An increasingly desperate Labour have in recent weeks asked Government watchdogs such as Ofgem to come forward with ideas to drive economic growth.

Sharing a Guardian story about Reeves considering "steeper cuts to public services to repair government finances", SNP Cabinet Secretary Shirley-Anne Somerville shared an increasingly infamous clip of Scottish Labour leader Anas Sarwar.

"Read my lips: no austerity under Labour," the MSP said ahead of the General Election.

Elsewhere, Starmer’s claim that Labour will bring “stability” to the economy comes despite a pledge on Monday to fund a new supercomputer in the UK – just months after pulling funding from a supercomputer project in Edinburgh.

SNP MSP David Torrance told The National: “Just a few months after coming into office and promising to deliver growth, the UK Labour Government has pulled the plug from the ground-breaking £800m supercomputer project at Edinburgh University, undermining Scotland’s world-leading data, AI, and tech sector.

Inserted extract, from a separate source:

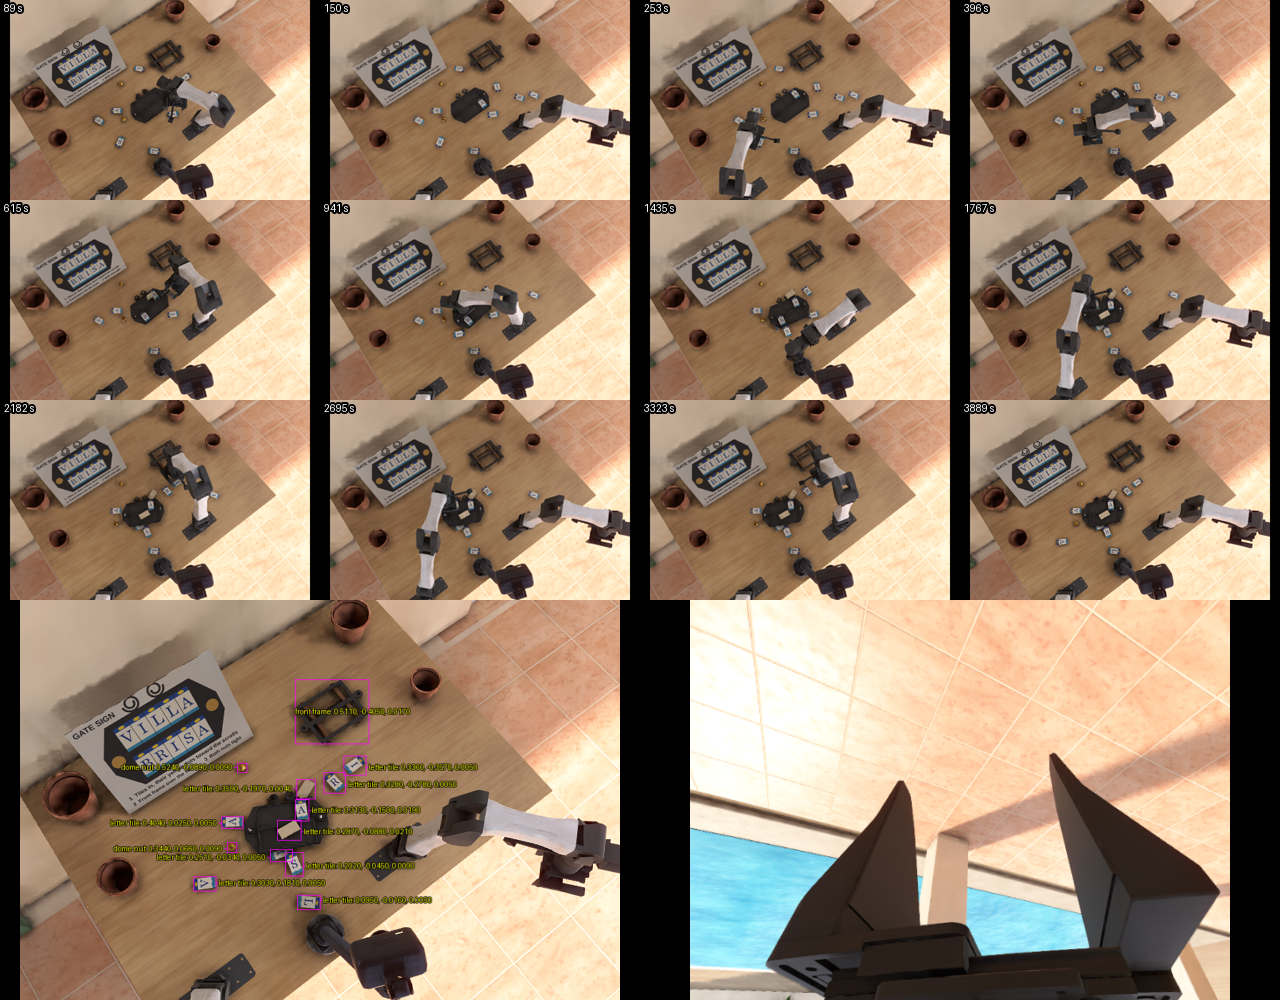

“Deciding now to develop this technology elsewhere would be another betrayal from this UK Labour Government towards Scotland.”

Reeves was criticised for flying out to China while the financial troubles continued. The Labour Government insisted she had done so to secure “the benefits of agreements worth £600 million to the British economy”.

Asked by BBC Breakfast if the Chancellor was right to make the journey, Cabinet Office minister Pat McFadden said on Monday that she “definitely” was.

“I think the people saying she shouldn’t have gone are wrong and making a bad mistake,” he said.

“It is absolutely right for the Chancellor of the Exchequer, for the chief economic voice in the United Kingdom, to go and to beat the drum for British business and for investment in the United Kingdom.

“It was in the national interest that the Chancellor went to China, and that is why it is absolutely right that she went.”